A study published recently in the Journal of Biological Chemistry by Alejandro Heuck, biochemistry and molecular biology, with Yuzhou Tang and colleagues, offers new insights on the interaction and assembly mechanisms of channel-forming proteins PopB and PopD in the disease-causing bacterium, Pseudomonas aeruginosa. Heuck has for many years studied how toxic proteins secreted by pathogens make holes in cell membranes.
As he and co-authors explain, many pathogenic bacteria such as Pseudomonas cause life-threatening human diseases, including pneumonia, food poisoning and bubonic plague, by injecting toxins into host cells to establish the infection. They do this using a syringe-like nano-machine known as the Type III Secretion (T3S) system. Toxins gain access to the cell through a channel formed into the target membrane. The channel, named the T3S translocon, is formed by two proteins, PopB and PopD, secreted by the bacteria using the same T3S system. PopB and PopD are named traslocators.

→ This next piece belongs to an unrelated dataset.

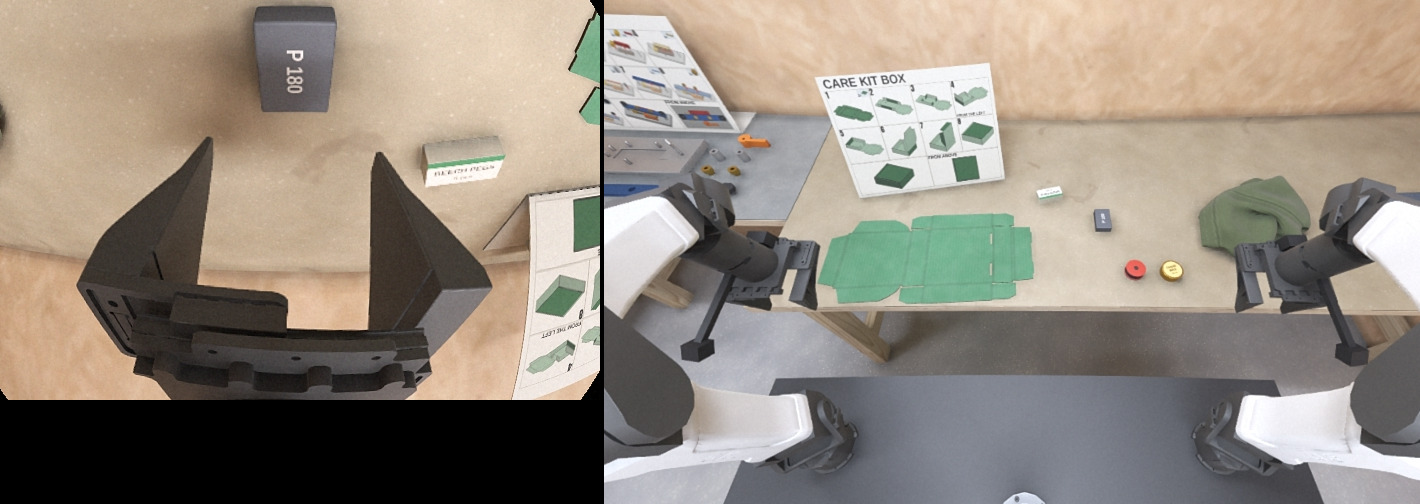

The mechanism of translocator secretion during bacterial infection was known, but “how the membrane-associated translocators transition to a functional translocon has remained elusive,” the authors point out. Forming this channel is critical for the bacteria to cause infection. The researchers therefore hypothesized that blocking the channel assembly could interfere with the infection and lead to new drug treatments, which could be especially important to people with compromised immune systems, say Heuck, Tang and colleagues.
Combining a series of biophysical and cell-based assays, they show that the interaction between PopB and PopD play a key early role in guiding channel assembly. Further, they show that the interaction of the two is required to properly insert PopD into the target cell membrane and assemble functional channels.